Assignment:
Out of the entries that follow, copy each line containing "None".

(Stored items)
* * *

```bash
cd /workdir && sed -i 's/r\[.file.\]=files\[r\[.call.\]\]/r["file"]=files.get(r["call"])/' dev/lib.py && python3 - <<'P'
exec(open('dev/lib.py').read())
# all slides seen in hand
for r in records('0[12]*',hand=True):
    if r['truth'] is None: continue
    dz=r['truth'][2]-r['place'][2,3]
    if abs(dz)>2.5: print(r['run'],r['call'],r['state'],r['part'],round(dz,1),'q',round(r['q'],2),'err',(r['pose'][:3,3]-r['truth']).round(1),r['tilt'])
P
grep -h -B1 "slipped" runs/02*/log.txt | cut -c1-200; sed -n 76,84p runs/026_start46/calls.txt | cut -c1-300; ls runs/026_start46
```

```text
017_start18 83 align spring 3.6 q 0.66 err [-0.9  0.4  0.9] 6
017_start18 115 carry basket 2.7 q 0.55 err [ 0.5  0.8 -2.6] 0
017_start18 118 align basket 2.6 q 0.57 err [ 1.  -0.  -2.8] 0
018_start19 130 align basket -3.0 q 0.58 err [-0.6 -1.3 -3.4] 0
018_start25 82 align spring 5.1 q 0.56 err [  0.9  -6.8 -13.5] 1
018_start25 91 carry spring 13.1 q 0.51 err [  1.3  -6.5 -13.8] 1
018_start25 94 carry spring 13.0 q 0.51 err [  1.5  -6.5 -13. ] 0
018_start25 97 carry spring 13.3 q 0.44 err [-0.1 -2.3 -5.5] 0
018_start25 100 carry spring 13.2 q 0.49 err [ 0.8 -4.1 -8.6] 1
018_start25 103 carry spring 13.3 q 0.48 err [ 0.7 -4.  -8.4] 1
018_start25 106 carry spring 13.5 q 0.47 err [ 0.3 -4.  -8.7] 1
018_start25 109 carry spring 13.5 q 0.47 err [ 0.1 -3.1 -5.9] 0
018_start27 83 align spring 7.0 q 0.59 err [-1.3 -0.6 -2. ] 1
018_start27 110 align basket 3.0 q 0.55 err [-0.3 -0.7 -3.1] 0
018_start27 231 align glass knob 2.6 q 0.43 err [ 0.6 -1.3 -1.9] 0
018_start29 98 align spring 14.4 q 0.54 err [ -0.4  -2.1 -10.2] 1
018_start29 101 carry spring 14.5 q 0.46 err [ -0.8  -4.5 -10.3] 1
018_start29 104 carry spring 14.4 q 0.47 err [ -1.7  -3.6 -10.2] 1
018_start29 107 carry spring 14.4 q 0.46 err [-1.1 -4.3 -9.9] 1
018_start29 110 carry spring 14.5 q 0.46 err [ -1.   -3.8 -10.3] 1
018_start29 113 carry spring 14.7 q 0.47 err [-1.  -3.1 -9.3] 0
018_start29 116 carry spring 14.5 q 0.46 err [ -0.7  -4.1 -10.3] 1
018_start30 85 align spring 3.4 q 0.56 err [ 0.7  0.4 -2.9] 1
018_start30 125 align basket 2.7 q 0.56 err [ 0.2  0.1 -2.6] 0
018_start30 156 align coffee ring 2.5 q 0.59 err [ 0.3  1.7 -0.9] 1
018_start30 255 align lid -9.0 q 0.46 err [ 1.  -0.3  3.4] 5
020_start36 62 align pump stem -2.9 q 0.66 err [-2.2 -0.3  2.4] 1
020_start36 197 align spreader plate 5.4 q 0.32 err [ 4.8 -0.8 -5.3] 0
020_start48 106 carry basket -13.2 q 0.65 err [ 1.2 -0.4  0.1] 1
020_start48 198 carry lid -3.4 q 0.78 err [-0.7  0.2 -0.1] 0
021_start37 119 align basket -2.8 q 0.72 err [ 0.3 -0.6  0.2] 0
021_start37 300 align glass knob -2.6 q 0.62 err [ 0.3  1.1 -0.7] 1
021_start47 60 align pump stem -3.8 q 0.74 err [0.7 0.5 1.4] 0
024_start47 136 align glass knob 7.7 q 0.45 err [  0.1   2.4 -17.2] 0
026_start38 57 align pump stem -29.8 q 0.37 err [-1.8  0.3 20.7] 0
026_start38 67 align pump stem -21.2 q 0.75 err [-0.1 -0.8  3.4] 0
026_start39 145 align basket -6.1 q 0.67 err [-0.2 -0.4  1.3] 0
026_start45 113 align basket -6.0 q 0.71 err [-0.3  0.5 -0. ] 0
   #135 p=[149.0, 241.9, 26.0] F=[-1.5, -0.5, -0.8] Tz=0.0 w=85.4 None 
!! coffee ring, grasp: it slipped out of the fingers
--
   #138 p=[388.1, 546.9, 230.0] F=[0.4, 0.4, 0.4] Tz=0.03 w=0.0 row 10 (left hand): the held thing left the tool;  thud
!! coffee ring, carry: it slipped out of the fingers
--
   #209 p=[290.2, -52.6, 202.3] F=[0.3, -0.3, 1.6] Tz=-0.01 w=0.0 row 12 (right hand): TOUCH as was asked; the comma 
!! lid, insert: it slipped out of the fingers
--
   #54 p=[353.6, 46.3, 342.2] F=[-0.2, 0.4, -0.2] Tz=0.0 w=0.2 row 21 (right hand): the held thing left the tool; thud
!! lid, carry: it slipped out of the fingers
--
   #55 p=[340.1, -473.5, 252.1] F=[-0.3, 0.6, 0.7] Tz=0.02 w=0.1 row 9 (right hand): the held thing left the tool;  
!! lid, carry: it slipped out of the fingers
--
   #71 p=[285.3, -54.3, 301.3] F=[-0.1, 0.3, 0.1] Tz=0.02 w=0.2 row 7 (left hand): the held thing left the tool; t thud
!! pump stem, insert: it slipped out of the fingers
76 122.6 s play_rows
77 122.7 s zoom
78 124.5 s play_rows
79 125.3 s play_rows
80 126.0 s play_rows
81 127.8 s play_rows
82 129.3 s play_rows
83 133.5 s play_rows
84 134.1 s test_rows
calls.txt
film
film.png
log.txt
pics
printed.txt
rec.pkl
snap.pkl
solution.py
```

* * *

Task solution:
    if r['truth'] is None: continue
   #135 p=[149.0, 241.9, 26.0] F=[-1.5, -0.5, -0.8] Tz=0.0 w=85.4 None 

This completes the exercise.